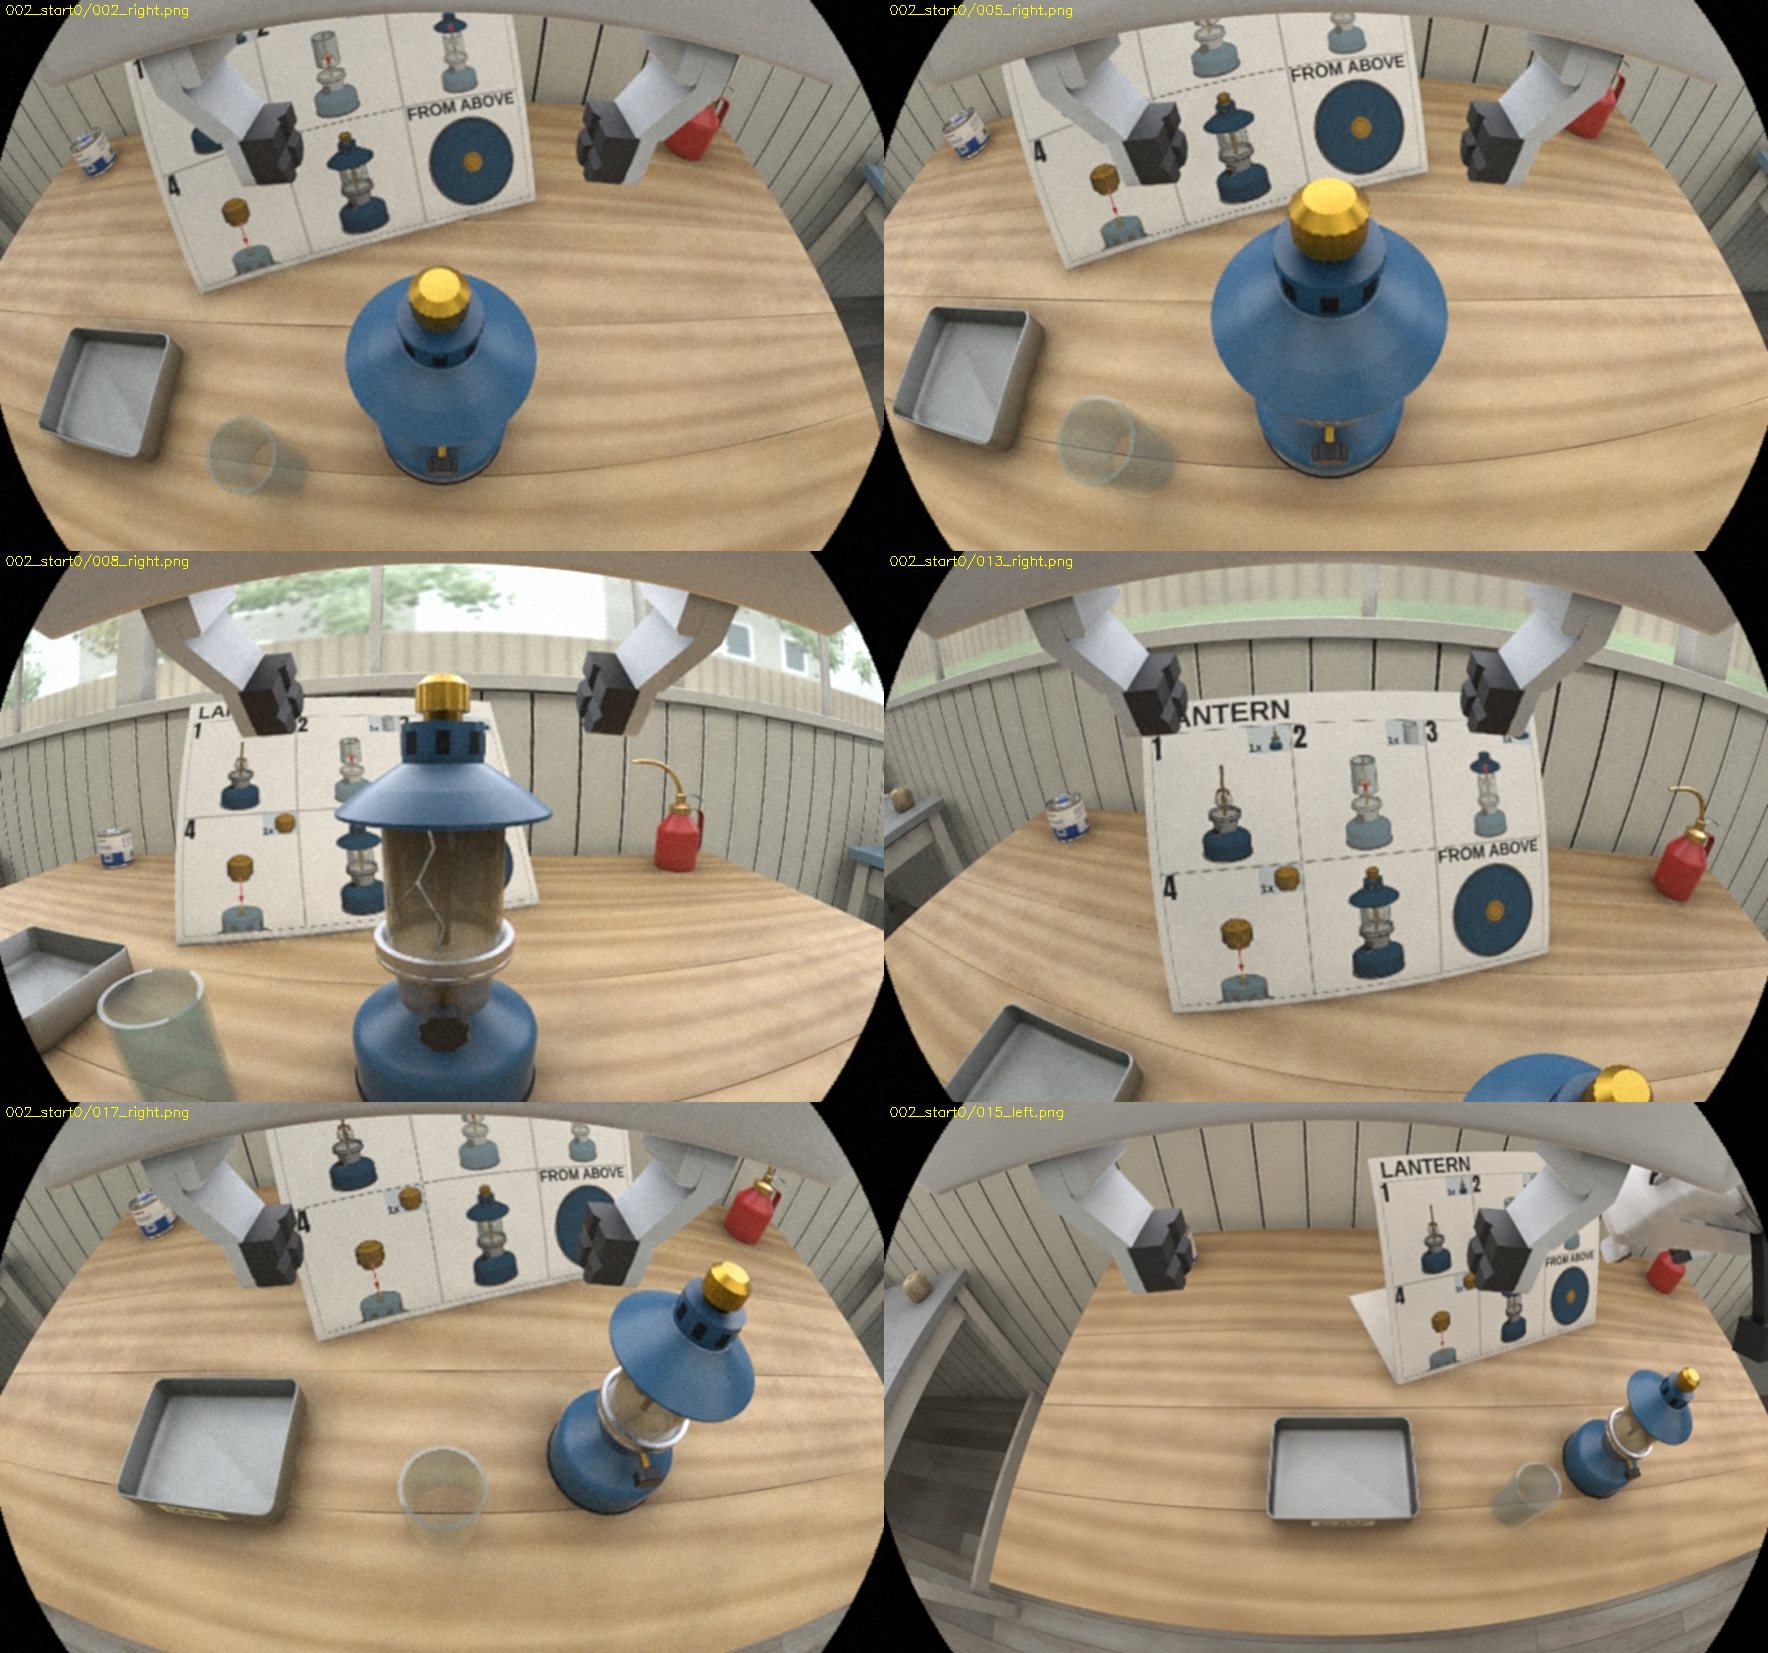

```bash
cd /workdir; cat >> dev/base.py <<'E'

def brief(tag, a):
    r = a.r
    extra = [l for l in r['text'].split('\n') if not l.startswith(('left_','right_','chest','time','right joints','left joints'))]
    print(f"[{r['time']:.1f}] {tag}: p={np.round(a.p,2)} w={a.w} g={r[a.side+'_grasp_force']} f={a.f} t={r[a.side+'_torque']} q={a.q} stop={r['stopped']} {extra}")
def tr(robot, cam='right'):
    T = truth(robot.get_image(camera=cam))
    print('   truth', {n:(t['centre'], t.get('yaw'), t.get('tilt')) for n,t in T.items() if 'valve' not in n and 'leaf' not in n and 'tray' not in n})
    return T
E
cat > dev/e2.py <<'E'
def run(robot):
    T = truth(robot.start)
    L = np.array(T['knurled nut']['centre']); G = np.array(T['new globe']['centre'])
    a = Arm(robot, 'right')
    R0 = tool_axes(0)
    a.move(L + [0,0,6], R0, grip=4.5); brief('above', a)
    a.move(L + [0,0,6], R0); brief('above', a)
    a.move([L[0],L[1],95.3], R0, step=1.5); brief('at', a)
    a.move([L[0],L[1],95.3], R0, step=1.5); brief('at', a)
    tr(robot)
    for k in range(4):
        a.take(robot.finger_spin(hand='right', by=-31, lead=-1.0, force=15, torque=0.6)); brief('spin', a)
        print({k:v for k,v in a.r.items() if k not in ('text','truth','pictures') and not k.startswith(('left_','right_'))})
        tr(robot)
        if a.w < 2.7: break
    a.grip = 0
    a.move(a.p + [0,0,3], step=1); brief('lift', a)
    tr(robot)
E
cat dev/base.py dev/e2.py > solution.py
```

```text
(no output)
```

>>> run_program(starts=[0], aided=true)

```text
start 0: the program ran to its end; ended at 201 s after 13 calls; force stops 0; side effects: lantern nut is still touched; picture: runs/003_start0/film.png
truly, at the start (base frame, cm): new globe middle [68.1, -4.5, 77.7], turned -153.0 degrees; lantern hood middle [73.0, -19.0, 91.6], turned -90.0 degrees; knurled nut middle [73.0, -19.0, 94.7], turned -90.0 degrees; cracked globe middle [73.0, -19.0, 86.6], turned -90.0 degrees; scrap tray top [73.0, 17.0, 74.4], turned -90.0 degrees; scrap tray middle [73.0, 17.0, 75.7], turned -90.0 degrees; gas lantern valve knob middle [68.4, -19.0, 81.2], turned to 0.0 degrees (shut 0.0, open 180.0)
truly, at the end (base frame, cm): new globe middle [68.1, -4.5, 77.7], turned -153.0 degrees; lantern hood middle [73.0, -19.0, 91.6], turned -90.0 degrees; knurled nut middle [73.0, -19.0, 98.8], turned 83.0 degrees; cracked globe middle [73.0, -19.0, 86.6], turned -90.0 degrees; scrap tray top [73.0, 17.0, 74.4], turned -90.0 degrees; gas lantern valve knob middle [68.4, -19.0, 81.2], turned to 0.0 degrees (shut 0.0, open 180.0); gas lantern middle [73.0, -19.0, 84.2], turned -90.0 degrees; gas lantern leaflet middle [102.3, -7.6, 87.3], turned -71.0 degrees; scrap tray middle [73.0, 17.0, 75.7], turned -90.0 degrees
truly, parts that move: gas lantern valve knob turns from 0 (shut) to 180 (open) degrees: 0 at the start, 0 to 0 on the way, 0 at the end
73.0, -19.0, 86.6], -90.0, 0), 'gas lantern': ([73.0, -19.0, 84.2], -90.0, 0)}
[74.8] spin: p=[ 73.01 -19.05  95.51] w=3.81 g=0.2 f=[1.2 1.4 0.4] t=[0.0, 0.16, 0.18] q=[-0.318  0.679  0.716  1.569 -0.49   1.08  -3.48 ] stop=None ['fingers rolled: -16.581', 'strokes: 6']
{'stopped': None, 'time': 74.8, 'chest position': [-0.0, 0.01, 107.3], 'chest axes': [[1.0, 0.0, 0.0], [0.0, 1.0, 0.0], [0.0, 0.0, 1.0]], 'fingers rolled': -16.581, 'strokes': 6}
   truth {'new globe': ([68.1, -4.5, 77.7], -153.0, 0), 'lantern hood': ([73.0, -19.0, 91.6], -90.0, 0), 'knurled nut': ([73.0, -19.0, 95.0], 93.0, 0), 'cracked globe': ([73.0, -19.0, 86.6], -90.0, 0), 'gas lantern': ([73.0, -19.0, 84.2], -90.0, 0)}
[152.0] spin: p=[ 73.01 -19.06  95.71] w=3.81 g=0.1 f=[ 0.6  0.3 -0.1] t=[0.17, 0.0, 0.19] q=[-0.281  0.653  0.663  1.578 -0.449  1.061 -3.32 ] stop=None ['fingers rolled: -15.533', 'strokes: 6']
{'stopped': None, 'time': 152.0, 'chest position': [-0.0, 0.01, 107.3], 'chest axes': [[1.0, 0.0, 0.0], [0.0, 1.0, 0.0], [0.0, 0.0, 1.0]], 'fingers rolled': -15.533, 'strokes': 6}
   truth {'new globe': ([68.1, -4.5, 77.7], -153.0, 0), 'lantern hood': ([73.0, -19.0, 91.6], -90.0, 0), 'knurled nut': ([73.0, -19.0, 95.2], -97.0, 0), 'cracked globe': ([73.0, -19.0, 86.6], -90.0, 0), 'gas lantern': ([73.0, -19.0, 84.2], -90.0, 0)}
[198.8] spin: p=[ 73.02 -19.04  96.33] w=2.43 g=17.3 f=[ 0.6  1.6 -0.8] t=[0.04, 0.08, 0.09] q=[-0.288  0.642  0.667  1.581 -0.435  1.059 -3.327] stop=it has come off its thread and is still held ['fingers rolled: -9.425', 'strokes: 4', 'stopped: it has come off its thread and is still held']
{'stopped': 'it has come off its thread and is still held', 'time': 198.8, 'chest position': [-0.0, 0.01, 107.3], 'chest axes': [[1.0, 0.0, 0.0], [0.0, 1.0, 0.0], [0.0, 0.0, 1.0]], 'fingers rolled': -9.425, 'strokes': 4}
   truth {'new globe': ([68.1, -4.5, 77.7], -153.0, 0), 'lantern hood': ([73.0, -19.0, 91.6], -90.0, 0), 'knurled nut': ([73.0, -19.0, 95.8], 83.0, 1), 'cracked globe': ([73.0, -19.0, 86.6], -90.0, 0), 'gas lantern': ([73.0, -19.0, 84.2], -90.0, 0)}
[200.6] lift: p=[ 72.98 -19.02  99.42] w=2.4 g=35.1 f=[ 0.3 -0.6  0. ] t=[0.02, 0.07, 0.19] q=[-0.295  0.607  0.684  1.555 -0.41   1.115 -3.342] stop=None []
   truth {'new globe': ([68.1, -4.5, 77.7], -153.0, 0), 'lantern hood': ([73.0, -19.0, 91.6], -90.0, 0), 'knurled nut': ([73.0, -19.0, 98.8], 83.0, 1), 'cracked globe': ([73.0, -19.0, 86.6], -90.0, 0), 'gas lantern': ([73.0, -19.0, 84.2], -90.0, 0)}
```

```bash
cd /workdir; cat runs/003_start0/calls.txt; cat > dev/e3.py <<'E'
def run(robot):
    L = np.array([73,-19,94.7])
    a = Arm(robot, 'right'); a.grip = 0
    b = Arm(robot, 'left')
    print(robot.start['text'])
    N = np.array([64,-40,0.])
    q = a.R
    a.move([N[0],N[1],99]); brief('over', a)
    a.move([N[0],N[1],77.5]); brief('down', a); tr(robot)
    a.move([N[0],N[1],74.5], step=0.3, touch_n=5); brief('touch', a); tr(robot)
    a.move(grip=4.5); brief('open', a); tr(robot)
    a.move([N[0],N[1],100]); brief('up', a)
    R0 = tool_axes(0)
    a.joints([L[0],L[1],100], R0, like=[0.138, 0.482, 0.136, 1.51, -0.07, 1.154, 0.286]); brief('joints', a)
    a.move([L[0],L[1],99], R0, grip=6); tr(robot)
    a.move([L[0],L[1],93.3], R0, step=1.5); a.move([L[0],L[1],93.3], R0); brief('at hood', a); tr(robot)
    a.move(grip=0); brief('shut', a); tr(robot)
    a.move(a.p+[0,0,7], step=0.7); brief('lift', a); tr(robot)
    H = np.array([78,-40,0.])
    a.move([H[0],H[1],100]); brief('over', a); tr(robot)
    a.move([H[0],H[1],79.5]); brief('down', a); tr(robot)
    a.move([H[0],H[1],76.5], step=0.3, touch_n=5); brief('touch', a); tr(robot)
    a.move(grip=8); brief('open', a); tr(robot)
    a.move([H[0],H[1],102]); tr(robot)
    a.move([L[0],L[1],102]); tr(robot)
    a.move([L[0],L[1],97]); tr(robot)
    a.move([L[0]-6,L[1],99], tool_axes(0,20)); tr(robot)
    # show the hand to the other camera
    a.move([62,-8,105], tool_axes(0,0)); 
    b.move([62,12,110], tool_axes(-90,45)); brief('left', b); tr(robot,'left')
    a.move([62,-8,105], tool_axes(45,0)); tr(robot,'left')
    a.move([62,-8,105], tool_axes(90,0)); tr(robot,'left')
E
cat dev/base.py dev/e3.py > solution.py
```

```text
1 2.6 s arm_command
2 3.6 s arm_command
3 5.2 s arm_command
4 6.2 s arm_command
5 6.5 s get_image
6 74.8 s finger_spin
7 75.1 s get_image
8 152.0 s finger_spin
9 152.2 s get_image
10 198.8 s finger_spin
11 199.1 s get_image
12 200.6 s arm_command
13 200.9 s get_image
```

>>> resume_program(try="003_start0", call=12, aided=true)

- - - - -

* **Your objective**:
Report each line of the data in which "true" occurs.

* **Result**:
>>> run_program(starts=[0], aided=true)
>>> resume_program(try="003_start0", call=12, aided=true)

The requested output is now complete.